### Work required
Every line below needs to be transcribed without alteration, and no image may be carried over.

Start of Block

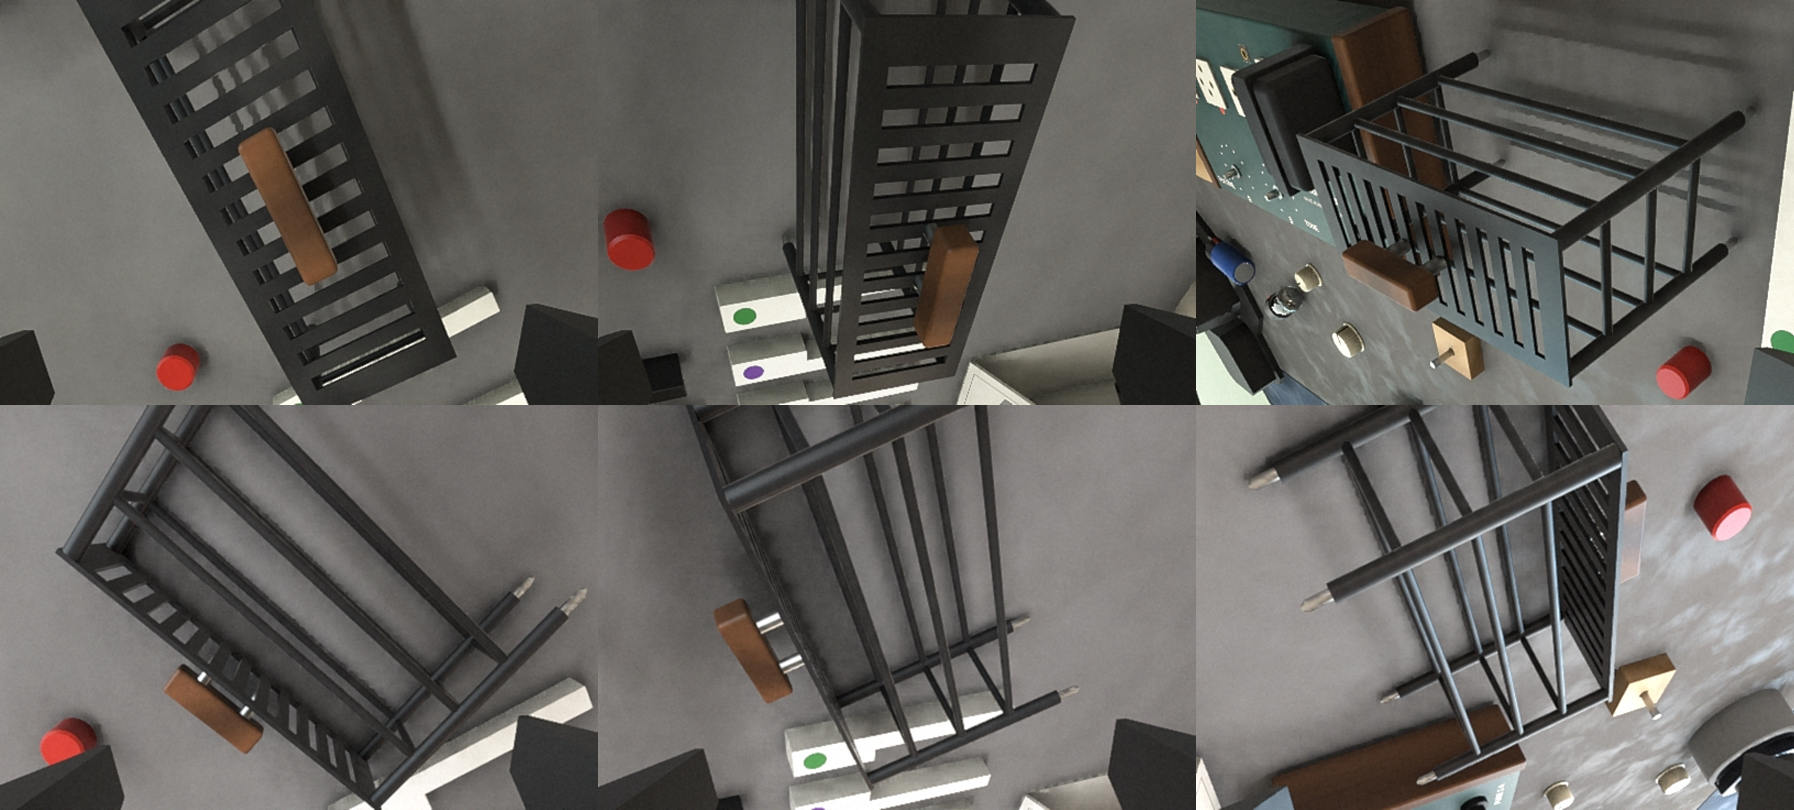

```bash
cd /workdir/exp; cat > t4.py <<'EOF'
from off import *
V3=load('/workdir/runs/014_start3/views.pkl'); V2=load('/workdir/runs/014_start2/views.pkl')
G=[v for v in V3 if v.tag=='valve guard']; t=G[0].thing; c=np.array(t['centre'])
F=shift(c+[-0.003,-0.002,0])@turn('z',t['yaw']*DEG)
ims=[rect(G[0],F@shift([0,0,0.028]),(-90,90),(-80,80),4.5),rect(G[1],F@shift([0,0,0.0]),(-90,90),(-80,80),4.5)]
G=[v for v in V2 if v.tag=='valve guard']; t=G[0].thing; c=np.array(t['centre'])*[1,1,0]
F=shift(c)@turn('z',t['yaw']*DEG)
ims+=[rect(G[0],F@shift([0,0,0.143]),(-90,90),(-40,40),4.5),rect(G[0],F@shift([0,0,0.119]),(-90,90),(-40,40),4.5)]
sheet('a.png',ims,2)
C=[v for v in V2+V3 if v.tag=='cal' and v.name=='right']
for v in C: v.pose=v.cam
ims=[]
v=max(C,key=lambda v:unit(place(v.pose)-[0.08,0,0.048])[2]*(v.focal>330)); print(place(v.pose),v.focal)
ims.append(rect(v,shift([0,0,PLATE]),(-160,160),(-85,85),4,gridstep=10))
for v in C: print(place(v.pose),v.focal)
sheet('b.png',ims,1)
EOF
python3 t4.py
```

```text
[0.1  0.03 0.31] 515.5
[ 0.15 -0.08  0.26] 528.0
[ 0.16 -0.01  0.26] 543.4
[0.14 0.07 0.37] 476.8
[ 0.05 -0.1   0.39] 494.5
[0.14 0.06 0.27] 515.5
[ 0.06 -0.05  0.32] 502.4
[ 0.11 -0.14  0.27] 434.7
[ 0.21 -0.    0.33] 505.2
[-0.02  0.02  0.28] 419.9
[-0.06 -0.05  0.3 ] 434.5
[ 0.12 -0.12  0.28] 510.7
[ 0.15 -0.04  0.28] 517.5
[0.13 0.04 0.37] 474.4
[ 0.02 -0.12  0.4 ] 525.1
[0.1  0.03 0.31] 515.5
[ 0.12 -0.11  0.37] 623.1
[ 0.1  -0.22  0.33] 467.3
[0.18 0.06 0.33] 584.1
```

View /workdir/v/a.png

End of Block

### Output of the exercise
```bash
cd /workdir/exp; cat > t4.py <<'EOF'
from off import *
V3=load('/workdir/runs/014_start3/views.pkl'); V2=load('/workdir/runs/014_start2/views.pkl')
G=[v for v in V3 if v.tag=='valve guard']; t=G[0].thing; c=np.array(t['centre'])
F=shift(c+[-0.003,-0.002,0])@turn('z',t['yaw']*DEG)
ims=[rect(G[0],F@shift([0,0,0.028]),(-90,90),(-80,80),4.5),rect(G[1],F@shift([0,0,0.0]),(-90,90),(-80,80),4.5)]
G=[v for v in V2 if v.tag=='valve guard']; t=G[0].thing; c=np.array(t['centre'])*[1,1,0]
F=shift(c)@turn('z',t['yaw']*DEG)
ims+=[rect(G[0],F@shift([0,0,0.143]),(-90,90),(-40,40),4.5),rect(G[0],F@shift([0,0,0.119]),(-90,90),(-40,40),4.5)]
sheet('a.png',ims,2)
C=[v for v in V2+V3 if v.tag=='cal' and v.name=='right']
for v in C: v.pose=v.cam
ims=[]
v=max(C,key=lambda v:unit(place(v.pose)-[0.08,0,0.048])[2]*(v.focal>330)); print(place(v.pose),v.focal)
ims.append(rect(v,shift([0,0,PLATE]),(-160,160),(-85,85),4,gridstep=10))
for v in C: print(place(v.pose),v.focal)
sheet('b.png',ims,1)
EOF
python3 t4.py
```

```text
[0.1  0.03 0.31] 515.5
[ 0.15 -0.08  0.26] 528.0
[ 0.16 -0.01  0.26] 543.4
[0.14 0.07 0.37] 476.8
[ 0.05 -0.1   0.39] 494.5
[0.14 0.06 0.27] 515.5
[ 0.06 -0.05  0.32] 502.4
[ 0.11 -0.14  0.27] 434.7
[ 0.21 -0.    0.33] 505.2
[-0.02  0.02  0.28] 419.9
[-0.06 -0.05  0.3 ] 434.5
[ 0.12 -0.12  0.28] 510.7
[ 0.15 -0.04  0.28] 517.5
[0.13 0.04 0.37] 474.4
[ 0.02 -0.12  0.4 ] 525.1
[0.1  0.03 0.31] 515.5
[ 0.12 -0.11  0.37] 623.1
[ 0.1  -0.22  0.33] 467.3
[0.18 0.06 0.33] 584.1
```

View /workdir/v/a.png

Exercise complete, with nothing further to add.